I started with following 3 equations (as BBO is a uniaxial crystal).

\begin{equation} \omega_p = \omega_s + \omega_i \ \ \ \ \ \ (1) \\ \end{equation}

\begin{equation} \vec{k}_p = \vec{k}_s + \vec{k}_i \ \ \ \ \ \ (2) \\ \end{equation}

where, $\vec{k}=\frac{\omega}{c}n(\omega, \theta)(\hat{z} cos\theta +\hat{r} sin\theta)$

The type-0 (or V whatever you prefer to call it) is;

 Pump  Signal  Idler
  o      o       o
 where, o -> ordinary light

So the refractive index is just a number and the equations (1) and (2)
can be brought down to,

\begin{equation} \omega_s^2 n_s^2 = (\omega_p n_p Z_p - \omega_i n_i Z_i)^2 + (\omega_p n_p \sqrt{1-Z_p^2} - \omega_i n_i \sqrt{1-Z_i^2})^2 \\ \Rightarrow Z_i^2 -(2 a Z_p) Z_i + (a^2 + Z_p^2 - 1) = 0 \end{equation}

This gives, $\Rightarrow Z_i = aZ_p \pm \sqrt{(1-a^2)(1-Z_p^2)} $

where, $Z=cos\theta$ and $r=\frac{\omega_i}{\omega_p}$ and $a=f(r)=\frac{n_p^2+r^2 n_i^2-(1-r)^2 n_s^2}{2r n_p n_i}$

If $|a| \le 1$ then $Z_i$ (or $\theta_i$) will be real and physically acceptable.
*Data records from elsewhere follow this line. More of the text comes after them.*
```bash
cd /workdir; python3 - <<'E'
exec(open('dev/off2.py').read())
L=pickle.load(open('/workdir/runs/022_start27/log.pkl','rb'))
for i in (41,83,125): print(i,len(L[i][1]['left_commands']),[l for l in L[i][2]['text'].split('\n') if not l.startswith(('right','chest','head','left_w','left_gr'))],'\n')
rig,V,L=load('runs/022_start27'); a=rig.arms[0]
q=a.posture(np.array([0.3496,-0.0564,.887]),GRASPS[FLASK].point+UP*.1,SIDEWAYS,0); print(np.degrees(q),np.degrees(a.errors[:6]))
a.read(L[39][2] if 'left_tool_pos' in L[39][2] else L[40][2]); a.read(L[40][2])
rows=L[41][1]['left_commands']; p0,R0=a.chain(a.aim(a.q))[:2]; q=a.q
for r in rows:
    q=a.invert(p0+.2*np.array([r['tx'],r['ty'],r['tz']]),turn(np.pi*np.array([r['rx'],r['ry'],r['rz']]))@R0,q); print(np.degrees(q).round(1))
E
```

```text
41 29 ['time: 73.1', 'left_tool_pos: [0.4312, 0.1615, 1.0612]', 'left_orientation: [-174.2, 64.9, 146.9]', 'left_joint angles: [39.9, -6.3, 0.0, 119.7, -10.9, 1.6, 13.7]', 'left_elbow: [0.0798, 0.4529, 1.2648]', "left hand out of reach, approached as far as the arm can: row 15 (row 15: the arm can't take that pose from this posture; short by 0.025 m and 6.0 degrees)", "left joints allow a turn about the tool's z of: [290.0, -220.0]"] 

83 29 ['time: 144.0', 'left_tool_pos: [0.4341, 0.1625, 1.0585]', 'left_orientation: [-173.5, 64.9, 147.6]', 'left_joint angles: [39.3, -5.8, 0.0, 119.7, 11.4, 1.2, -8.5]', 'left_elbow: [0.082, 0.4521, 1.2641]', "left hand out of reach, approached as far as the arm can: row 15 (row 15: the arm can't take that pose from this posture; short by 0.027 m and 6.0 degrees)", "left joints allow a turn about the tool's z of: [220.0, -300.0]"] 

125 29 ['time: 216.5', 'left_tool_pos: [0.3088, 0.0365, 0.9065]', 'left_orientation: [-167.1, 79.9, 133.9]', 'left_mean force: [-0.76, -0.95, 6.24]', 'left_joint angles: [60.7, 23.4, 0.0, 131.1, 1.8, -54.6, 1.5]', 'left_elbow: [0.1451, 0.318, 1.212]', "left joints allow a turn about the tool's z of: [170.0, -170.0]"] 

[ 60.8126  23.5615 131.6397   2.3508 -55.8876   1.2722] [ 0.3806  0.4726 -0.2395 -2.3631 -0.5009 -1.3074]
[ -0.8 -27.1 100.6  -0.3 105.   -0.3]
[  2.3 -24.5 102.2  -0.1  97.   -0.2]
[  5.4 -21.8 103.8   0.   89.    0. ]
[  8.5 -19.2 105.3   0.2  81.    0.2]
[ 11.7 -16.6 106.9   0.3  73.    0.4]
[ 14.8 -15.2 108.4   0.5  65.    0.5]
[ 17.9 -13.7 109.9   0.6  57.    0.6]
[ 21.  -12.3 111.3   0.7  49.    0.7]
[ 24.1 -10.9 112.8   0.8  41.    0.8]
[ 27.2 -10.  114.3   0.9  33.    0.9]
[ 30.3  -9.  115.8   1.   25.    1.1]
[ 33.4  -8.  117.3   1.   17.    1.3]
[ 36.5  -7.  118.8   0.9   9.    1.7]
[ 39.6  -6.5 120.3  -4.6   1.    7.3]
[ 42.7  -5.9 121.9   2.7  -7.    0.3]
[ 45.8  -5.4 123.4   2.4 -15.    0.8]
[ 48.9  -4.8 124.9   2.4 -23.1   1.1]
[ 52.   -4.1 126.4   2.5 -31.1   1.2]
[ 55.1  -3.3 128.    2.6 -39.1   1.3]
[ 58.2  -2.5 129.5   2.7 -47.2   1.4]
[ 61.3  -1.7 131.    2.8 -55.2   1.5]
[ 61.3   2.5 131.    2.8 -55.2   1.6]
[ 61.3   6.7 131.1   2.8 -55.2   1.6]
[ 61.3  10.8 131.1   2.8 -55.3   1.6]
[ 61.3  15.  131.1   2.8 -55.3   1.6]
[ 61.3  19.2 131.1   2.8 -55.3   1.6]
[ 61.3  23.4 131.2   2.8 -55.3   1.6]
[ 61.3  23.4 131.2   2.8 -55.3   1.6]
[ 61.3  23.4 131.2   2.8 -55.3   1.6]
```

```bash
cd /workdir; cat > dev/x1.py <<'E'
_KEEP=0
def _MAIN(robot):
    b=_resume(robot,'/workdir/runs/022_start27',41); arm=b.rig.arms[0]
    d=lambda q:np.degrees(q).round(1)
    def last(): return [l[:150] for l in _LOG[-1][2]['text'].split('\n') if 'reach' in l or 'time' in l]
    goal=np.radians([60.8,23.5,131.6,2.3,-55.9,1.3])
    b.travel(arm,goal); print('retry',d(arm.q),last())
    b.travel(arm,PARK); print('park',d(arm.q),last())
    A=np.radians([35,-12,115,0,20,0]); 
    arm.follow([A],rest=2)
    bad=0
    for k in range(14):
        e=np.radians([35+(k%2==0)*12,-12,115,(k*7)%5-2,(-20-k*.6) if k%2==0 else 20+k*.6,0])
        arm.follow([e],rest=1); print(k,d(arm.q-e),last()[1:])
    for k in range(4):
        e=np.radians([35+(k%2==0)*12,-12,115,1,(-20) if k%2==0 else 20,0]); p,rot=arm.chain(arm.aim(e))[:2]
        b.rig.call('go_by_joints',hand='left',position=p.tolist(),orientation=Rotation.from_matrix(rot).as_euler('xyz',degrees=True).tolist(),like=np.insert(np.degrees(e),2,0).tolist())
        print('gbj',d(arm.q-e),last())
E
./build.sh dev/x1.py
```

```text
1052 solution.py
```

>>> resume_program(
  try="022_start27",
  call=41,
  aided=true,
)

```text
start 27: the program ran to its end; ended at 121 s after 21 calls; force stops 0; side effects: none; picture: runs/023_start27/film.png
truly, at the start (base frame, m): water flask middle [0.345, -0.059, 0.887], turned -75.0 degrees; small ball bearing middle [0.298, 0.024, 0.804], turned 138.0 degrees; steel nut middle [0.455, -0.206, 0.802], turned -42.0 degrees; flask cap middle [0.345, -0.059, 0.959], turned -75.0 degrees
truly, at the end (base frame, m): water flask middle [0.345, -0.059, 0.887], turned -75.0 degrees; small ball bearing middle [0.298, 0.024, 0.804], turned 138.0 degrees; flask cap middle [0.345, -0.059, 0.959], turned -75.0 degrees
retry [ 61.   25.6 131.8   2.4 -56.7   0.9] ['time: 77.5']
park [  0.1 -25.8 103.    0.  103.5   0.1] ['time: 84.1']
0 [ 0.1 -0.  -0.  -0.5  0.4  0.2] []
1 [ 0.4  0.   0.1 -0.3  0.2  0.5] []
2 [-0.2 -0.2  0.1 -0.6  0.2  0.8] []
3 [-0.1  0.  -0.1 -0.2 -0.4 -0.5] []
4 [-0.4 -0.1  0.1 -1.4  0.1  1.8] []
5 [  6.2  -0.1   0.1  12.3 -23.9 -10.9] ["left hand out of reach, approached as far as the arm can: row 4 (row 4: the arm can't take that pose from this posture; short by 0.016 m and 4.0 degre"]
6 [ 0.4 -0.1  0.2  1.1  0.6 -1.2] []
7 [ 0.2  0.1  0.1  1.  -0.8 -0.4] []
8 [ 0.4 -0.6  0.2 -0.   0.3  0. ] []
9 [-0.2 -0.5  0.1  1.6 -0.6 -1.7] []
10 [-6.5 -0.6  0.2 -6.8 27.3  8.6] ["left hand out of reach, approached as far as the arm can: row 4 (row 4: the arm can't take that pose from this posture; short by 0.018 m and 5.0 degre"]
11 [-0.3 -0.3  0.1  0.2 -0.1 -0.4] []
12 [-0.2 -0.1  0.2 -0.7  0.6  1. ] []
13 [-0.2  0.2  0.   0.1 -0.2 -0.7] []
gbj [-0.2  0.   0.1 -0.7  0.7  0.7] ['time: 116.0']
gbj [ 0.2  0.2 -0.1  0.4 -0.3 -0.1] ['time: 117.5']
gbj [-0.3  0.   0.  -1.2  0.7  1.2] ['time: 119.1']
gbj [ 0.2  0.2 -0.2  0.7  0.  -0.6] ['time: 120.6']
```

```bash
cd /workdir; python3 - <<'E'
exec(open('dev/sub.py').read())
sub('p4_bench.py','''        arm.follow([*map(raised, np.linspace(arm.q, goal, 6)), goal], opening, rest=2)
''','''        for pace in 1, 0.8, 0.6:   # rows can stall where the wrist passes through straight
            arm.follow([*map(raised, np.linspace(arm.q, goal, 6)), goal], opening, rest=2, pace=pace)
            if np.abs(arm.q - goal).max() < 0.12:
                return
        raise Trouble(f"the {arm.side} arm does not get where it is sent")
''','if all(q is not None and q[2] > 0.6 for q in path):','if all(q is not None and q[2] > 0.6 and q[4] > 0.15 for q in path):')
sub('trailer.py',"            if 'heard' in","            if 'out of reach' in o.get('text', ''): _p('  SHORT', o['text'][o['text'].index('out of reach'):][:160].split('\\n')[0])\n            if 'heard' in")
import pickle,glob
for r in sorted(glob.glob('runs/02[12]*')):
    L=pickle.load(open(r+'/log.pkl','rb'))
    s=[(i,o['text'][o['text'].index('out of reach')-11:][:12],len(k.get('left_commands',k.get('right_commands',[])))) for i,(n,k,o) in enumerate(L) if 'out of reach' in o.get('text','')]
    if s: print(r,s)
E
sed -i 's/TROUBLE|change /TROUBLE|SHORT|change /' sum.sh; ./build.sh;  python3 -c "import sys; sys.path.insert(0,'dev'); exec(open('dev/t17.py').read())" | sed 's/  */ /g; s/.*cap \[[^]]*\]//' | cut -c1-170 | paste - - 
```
The same argument can be made for $\theta_s$. For signal photon's case "$a$" is replaced by
\begin{equation} b=f(1-r)=\frac{n_p^2+(1-r)^2 n_s^2-r^2 n_i^2}{2(1-r) n_p n_s} \end{equation}

and we can say for all those $\omega_i$ for which $|a| \wedge |b| \le 1$, $\theta_s$ and $\theta_i$ will be real and physically
acceptable.

Here is the problem. When I plot "a" and "b" w.r.t I see no overlap region.
Even if the crystal is positive uniaxial it won't work (I checked it by assuming BBO to be positive uniaxial and by $n_o \leftrightarrow n_e$.

a vs r

b vs r

Hence I see no-way type-0 is ever possible.

Somebody please help me out. What am I doing wrong here ?

PS: I can't create a new tag for phase-matching or PDC, I think it would help someone can add these tags to this question.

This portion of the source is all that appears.